Вот он. Поворот. От потери вещи — к потере чувства, от пропажи предмета — к провалам в памяти. Ключевое слово — «выцветшим». Оно упало между нами, как камень в болотную жижу, и пошли круги. Моё раздражение, дремавшее где-то под рёбрами, пошевелилось. Старое, знакомое, почти уютное. Ещё одна душа, испуганная тем, что мир оказался не вечным, а память — не гранитом, а песком. И она пришла ко мне, к смотрителю этого песка, с мольбой всё вернуть, утрамбовать, законсервировать.

— Выцветшим, — повторил я, и пальцы оторвались от спирали на столе. Потянулся к краю, где лежало моё пряслице — гладкий, тёмный камень размером с голубиное яйцо. Взял его в ладонь. Шершавая, холодная поверхность была реальной, неоспоримой. Противовес её дрожащим словам. — Так и бывает. Память тускнеет. Время берёт своё. Ржа ест железо, а печаль — душу.

— Так скоро? — голос её стал громче, в нём прорвалась обида. — Всего три дня! Он же не просто так… он же был спрятом! Мать говорила, в нём сила рода. А я его утратила. Я недостойная. Плохая дочь.

Спрят. Родовая сила. Связь поколений. Слышал эту песню на сотни ладов. Каждую потерянную тесёмку возводили в ранг мифологической беды. Люди жили в мире, где каждая вещь, каждый жест был частью большого узора, и выпадение одной петли грозило распустить весь ковёр. Страх пустоты, зиявшей за этой петлёй. Я же видел эту пустоту каждый день. И знал: ковёр уже давно истлел, просто все делают вид, что он ещё цел.

— Бывает, — повторил я, вставая. Суставы захрустели, как сухие сучья, — слишком долго сидел недвижно. — Обряд чтения следов может отыскать вещь по отпечатку памяти, что она оставила на вас или на других ваших вещах.
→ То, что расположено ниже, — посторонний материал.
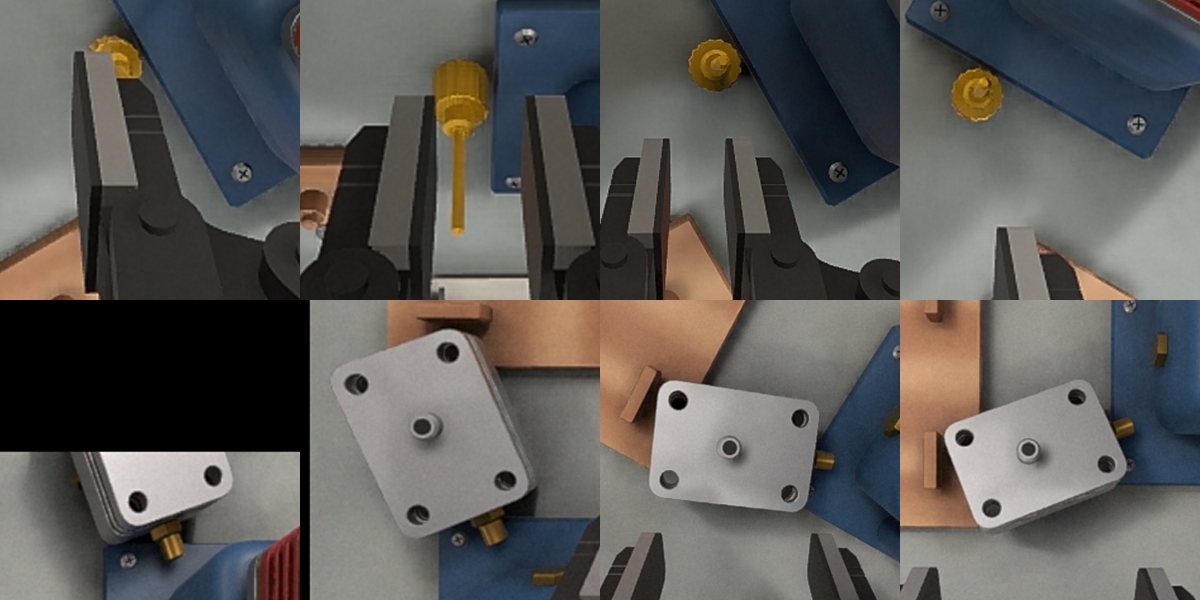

Но вернуть «тепло» или остановить выцветание… — Не договорил. Не стал говорить, что это не в моей власти. У людей нет власти над временем. Память, как ручей, течёт и меняется, и попытка остановить её — всё равно что пытаться удержать воду в кулаке.

Она смотрела на меня теперь, её очи, широкие, цвета заболоченной воды, были полны мольбы. Ждала чуда. Я был лишь проводником, лодочником меж берегов.

— Есть что-то ещё из того дня? — спросил я, переводя разговор в дело. — Что носили вместе с обручем? Что он мог «запомнить» рядом с собой?

Засуетилась, полезла в узелок. Вытащила тот же плат, простую костяную гребёнку с обломанным зубом и лоскуток вышитой ткани от подола понёвы.

— Вот… плат на шее был, гребёнка за пазухой… а это — от подола. Он, чай, цеплялся…

Кивнул, взял предметы. Они были тёплыми от её рук, от страха, от надежды. Пахли домом — дымом очага, кислым хлебом, дегтярным потом. Жизнью. Положил на стол рядом с пустой глиняной чашей, что ждала своего часа.

— Стой у порога, — бросил я, не глядя. — Не впускай внутрь посторонние звуки. Не шепчи, не молись Роду и Чурам. Просто жди.

Покорно кивнула, отступила к двери, застыв на самом краю клети, будто боялась переступить черту, отделяющую мир людей от мира Голоса. Отвернулся, оставив её в трепете, и погрузился в рутину приготовлений.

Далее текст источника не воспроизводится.